東洋経済オンライン / 2024年6月17日 9時0分

その話を信じて、1冊目の本(『お金のむこうに人がいる』ダイヤモンド社)はできるかぎりわかりやすくするよう注力して書いたところ、実際に安倍さんの勉強会に呼ばれることになったんです。

田内:その際は、財政問題のほかに、少子化対策なんかのお話もしたのですが、そこでわかったのが、政治家というのは票が取れなかったらただの人だということです。

どういうことかというと、仮に「この政策が大事だ」と思っても、国民の理解がないと、政治家はその政策を優先的に進めることができないのです。

では、政策でどうにかしてもらうことを期待するのではなく、国民全体が問題意識を共有して、その問題を解決する方向に進めるにはどうしたらいいだろうか、それを考えることが大事だなと思ったのです。

だったら、わかりやすさや取っつきやすさを強調した形にして、多くの人に届けたいと思い、小説という形を選んだわけです。

「パーキンソンの凡俗法則」の示唆

白川:なるほど。
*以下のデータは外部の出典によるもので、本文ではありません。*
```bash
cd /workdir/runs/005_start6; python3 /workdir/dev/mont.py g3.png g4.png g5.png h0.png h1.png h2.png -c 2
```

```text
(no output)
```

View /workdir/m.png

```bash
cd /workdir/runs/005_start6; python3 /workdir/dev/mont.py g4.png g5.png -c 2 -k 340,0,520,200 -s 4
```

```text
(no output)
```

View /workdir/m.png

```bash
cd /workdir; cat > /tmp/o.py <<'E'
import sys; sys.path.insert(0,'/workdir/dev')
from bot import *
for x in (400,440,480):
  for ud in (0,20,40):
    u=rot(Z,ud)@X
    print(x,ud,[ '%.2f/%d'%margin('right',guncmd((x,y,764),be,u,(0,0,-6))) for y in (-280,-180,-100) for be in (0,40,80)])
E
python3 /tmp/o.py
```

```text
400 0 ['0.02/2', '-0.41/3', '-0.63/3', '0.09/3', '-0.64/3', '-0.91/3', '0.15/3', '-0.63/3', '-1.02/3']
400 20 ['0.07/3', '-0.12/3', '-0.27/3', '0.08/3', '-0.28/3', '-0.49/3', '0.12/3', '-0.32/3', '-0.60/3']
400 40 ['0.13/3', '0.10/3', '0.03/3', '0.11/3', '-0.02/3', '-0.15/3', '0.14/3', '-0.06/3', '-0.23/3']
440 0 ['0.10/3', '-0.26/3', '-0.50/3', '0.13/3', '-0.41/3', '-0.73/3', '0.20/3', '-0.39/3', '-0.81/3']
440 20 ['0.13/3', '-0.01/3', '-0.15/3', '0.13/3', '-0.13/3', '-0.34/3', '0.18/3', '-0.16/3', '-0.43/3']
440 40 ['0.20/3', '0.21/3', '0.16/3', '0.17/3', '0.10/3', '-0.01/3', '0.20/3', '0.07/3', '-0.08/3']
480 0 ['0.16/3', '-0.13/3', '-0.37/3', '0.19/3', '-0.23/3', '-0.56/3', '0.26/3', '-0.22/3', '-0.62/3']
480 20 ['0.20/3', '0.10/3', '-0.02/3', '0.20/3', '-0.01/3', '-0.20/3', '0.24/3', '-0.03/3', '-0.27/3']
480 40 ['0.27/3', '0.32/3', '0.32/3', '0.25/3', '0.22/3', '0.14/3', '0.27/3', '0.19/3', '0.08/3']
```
その狙いがまさに大当たりして、20万部を突破したということですね。

田内:それだけが理由だとは思わないのですが、大きくなりすぎてしまった社会に、当事者意識をもってほしいというのは、今でも思っています。ですので、たくさんの人に手に取ってもらえたのは素直に良かったと感じています。

白川:この間、Wikipediaで「パーキンソンの凡俗法則」という項目を見つけました。それによると、人は大事なことではなく、些細なことについて議論をしたり、時間を取りたがる傾向があるらしいのです。

例えば、原子力発電所の立地場所より、駐輪場の場所を決める議論に積極的に参加したがる、といったことが例に挙げられています。

どう考えても発電所の場所のほうが大事なのですが、「それって、難しいし、専門家が考えることでしょ」と、自分事としてとらえない傾向があるらしいのです。

逆に自分もよく知る駐輪場ができるとなると、場所とか屋根の材質とか自転車が何台置けるとかが気になって、口を出したがる人がたくさん出てくる。

白川:つまり、人は、その議題の重要性ではなく、自分が詳しいと思えるかどうかで議論に積極的に参加するかを決め、逆によくわからないことは、専門家に任せようとなってしまう傾向があるということです。正しくない意見を言うのが嫌だったり、そのせいで恥ずかしい思いをするのを避けたりするように、意識が働くのでしょうね。

この法則が正しいとすると、「経済ってこうだよね」と経済のことを自分も知っていると思う人が増えれば増えるほど、興味を持って議論に参加する人が増えますよね。だから、田内さんの活動は社会にとってすごく価値のあることだと、お話を伺いながら感じていました。